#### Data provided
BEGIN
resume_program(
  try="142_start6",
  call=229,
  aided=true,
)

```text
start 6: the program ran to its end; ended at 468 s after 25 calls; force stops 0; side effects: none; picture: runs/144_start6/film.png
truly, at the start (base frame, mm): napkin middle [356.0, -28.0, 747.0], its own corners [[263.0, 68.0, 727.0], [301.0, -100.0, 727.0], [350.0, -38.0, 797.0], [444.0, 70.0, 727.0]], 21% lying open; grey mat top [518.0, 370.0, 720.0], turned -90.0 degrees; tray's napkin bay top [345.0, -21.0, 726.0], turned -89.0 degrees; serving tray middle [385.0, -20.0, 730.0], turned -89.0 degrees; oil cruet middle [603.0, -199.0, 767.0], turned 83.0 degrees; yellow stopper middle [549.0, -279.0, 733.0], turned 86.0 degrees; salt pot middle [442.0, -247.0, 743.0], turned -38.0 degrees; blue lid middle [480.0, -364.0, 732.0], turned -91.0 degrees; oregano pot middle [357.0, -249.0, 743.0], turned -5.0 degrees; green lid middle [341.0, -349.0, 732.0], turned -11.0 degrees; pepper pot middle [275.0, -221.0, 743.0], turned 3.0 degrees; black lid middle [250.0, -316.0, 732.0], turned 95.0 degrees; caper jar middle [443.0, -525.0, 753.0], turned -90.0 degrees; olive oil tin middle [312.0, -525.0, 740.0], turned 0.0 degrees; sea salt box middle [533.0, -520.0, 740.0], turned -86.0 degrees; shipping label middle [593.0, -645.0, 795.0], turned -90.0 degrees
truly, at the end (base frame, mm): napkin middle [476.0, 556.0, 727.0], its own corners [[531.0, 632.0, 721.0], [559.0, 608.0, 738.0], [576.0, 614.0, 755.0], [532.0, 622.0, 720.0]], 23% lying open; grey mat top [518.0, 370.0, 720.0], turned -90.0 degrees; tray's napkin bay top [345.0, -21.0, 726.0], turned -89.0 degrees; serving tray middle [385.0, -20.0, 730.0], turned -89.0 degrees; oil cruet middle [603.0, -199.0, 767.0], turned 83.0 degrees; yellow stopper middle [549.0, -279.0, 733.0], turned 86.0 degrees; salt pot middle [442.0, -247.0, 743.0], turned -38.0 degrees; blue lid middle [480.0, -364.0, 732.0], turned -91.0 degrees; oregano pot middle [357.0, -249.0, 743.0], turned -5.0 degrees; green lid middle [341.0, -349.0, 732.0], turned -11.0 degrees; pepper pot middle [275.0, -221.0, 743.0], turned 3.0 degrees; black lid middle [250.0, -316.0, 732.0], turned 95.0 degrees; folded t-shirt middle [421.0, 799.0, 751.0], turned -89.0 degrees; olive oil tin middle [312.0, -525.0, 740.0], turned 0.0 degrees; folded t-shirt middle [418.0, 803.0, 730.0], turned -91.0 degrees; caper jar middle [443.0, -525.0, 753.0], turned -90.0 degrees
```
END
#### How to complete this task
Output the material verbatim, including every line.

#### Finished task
resume_program(
  try="142_start6",
  call=229,
  aided=true,
)

```text
start 6: the program ran to its end; ended at 468 s after 25 calls; force stops 0; side effects: none; picture: runs/144_start6/film.png
truly, at the start (base frame, mm): napkin middle [356.0, -28.0, 747.0], its own corners [[263.0, 68.0, 727.0], [301.0, -100.0, 727.0], [350.0, -38.0, 797.0], [444.0, 70.0, 727.0]], 21% lying open; grey mat top [518.0, 370.0, 720.0], turned -90.0 degrees; tray's napkin bay top [345.0, -21.0, 726.0], turned -89.0 degrees; serving tray middle [385.0, -20.0, 730.0], turned -89.0 degrees; oil cruet middle [603.0, -199.0, 767.0], turned 83.0 degrees; yellow stopper middle [549.0, -279.0, 733.0], turned 86.0 degrees; salt pot middle [442.0, -247.0, 743.0], turned -38.0 degrees; blue lid middle [480.0, -364.0, 732.0], turned -91.0 degrees; oregano pot middle [357.0, -249.0, 743.0], turned -5.0 degrees; green lid middle [341.0, -349.0, 732.0], turned -11.0 degrees; pepper pot middle [275.0, -221.0, 743.0], turned 3.0 degrees; black lid middle [250.0, -316.0, 732.0], turned 95.0 degrees; caper jar middle [443.0, -525.0, 753.0], turned -90.0 degrees; olive oil tin middle [312.0, -525.0, 740.0], turned 0.0 degrees; sea salt box middle [533.0, -520.0, 740.0], turned -86.0 degrees; shipping label middle [593.0, -645.0, 795.0], turned -90.0 degrees
truly, at the end (base frame, mm): napkin middle [476.0, 556.0, 727.0], its own corners [[531.0, 632.0, 721.0], [559.0, 608.0, 738.0], [576.0, 614.0, 755.0], [532.0, 622.0, 720.0]], 23% lying open; grey mat top [518.0, 370.0, 720.0], turned -90.0 degrees; tray's napkin bay top [345.0, -21.0, 726.0], turned -89.0 degrees; serving tray middle [385.0, -20.0, 730.0], turned -89.0 degrees; oil cruet middle [603.0, -199.0, 767.0], turned 83.0 degrees; yellow stopper middle [549.0, -279.0, 733.0], turned 86.0 degrees; salt pot middle [442.0, -247.0, 743.0], turned -38.0 degrees; blue lid middle [480.0, -364.0, 732.0], turned -91.0 degrees; oregano pot middle [357.0, -249.0, 743.0], turned -5.0 degrees; green lid middle [341.0, -349.0, 732.0], turned -11.0 degrees; pepper pot middle [275.0, -221.0, 743.0], turned 3.0 degrees; black lid middle [250.0, -316.0, 732.0], turned 95.0 degrees; folded t-shirt middle [421.0, 799.0, 751.0], turned -89.0 degrees; olive oil tin middle [312.0, -525.0, 740.0], turned 0.0 degrees; folded t-shirt middle [418.0, 803.0, 730.0], turned -91.0 degrees; caper jar middle [443.0, -525.0, 753.0], turned -90.0 degrees
```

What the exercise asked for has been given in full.